Figure 6a shows the price variations in the financial market risk in terms of the distortion parameter $\kappa \in (0,1.5)$ of Wang’s transform. A larger value of $\kappa$ means that investors are exposed to higher risk, so a higher premium will be required, as well as, eventually, a lower bond price. In addition, the practical value of $\kappa =1.24$ was determined when we set the par value $K=1000$ to be equal to the bond price. Furthermore, the sensitivity anylsis was conducted for its shape parameter, presented in Figure 6b. At this time, the ratio of scale $\left(\beta \right)$ to shape $\left(\xi \right)$ was $-3342.863$, which means the maximum (the right endpoint) keeps unchanged at 4186.863. We found that the bond price increased with decreasing shape parameter, which is reasonable in reality as investors are exposed to higher risk and require lower costs/higher returns at this time.
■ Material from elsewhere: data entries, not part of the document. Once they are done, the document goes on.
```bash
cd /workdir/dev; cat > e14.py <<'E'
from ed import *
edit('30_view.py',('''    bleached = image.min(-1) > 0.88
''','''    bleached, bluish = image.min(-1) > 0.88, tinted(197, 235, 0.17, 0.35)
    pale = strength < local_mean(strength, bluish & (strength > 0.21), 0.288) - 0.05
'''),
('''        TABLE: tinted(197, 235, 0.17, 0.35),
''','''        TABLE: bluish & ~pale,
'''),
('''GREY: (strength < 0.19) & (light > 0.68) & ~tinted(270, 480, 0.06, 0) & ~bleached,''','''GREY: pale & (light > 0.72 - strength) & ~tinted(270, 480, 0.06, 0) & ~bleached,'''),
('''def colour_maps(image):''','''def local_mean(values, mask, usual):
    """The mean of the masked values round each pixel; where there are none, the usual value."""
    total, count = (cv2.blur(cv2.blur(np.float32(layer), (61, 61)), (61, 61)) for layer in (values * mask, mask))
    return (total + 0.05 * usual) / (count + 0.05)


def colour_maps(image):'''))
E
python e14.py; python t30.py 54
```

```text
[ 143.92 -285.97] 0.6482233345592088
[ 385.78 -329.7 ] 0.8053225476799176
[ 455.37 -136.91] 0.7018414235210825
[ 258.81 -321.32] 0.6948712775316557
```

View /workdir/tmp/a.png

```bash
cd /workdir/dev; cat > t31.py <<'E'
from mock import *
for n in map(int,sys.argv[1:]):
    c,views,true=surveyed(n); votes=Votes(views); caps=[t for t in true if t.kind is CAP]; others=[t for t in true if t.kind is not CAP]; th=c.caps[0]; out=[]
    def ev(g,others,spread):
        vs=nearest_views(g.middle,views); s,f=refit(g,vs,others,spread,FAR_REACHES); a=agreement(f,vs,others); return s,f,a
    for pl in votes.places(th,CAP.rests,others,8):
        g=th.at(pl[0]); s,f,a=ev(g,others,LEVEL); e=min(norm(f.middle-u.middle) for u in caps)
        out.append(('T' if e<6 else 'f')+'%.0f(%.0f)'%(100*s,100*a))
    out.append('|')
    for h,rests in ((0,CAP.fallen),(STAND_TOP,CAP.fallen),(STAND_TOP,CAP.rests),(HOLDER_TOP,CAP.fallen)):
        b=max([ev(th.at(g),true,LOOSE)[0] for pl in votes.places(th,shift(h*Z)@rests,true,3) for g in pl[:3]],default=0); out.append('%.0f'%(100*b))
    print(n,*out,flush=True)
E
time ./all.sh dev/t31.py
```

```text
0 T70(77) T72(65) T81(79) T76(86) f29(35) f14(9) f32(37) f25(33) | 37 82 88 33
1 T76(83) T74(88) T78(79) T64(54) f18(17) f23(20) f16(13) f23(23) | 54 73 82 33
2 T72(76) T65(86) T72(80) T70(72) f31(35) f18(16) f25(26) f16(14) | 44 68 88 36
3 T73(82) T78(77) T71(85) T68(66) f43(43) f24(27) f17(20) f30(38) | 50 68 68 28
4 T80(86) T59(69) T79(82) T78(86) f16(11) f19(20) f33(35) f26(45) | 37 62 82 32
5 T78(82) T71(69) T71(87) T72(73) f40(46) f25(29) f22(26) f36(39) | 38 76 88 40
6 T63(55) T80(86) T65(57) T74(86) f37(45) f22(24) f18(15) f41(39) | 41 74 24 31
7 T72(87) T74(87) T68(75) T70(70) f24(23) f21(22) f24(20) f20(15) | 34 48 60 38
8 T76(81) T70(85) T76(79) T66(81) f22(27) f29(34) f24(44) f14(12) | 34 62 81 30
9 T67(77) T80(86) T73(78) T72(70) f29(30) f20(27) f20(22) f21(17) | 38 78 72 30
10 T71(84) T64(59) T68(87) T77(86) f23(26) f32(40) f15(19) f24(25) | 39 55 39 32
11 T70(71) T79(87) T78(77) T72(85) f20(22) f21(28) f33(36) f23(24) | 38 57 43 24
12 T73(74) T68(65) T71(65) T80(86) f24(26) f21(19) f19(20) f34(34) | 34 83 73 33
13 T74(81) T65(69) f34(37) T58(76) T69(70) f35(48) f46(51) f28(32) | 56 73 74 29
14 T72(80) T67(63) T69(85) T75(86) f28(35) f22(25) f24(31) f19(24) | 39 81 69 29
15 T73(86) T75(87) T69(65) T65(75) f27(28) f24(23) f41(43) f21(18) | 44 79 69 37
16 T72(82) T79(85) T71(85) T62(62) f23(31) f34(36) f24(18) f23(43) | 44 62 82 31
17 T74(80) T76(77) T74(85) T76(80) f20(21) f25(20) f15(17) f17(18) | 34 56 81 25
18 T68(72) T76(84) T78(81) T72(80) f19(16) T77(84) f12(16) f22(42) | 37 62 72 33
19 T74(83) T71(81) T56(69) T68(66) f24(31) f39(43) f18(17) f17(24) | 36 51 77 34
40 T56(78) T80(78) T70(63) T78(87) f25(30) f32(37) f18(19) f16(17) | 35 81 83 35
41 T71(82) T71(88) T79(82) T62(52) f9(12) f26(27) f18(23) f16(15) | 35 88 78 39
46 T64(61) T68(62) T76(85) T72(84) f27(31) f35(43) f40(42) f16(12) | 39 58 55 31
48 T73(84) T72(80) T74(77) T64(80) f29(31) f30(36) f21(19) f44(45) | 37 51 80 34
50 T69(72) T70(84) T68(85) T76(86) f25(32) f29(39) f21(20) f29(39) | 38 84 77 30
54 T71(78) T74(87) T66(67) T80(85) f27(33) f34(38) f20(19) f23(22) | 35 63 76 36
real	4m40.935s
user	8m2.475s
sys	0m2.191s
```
4. Conclusions and Extension Discussions

We determined the marginal tail behaviors of maximum point precipitation events reflecting both the severity of floods in a 24 h rainstorm and its resulting vulnerability risk via the direct economic losses. These findings suggest a compensation mechanism among local, state, and national governments as well as financial markets. Market regulators and investors can utilize our findings for pricing flooding CAT bonds to either mitigate the risk or gain arbitrage according to their real information, e.g., past economic loss, catastrophe frequency, magnitude, and past interest rate. Moreover, they can adjust the price according to their risk attitude or risk tolerance. For instance, pessimistic investors tend to increase the distortion parameter $\kappa$ and increase the absolute value of the shape parameter to mitigate their risk. Otherwise, they may lower these parameters to be actively involved in this market to gain arbitrage. When a market regulator is highly optimistic about the decrease in severity and frequency of a catastrophic event, then the distortion parameter and absolute value of the shape parameter could be lowered and vice versa. Moreover, this pricing framework and implementation of EVT can be adapted to various kinds of catastrophe events including hurricanes, earthquakes, and typhoons [20].

This study lays a foundation for further studies on compound disaster modeling and systemic risk management strategy. In practice, multiple disasters may simultaneously occur or in a chain, e.g., wildfire and air pollution and morbidity from lung-related diseases [21]. Additionally, the regional vulnerability to different natural disasters might be further considered in the future provided that spatial–temporal hydrology data with high enough is available, see, e.g., [22,23] for related studies on spatial modeling of extreme precipitations and grey relational analysis. Given that fine pixel data are available on certain spatial and temporal scales, alternative models of the occurrences of disasters may be applied, including log-Gaussian Cox processes [24] and nonhomogeneous compound Poisson process of the total excess economic losses involved, possibly explained by growing climate change, seasonal clustering factors, as well as different weather types [9]. Finally, the single-trigger CAT bond in this study lays the foundation for multiple-event trigger CAT bonds using the Copula–EVT framework and multiple financial risks including inflation risk (i.e., randomized CPI) and interest risks reflecting economic uncertainty as well [13,25,26].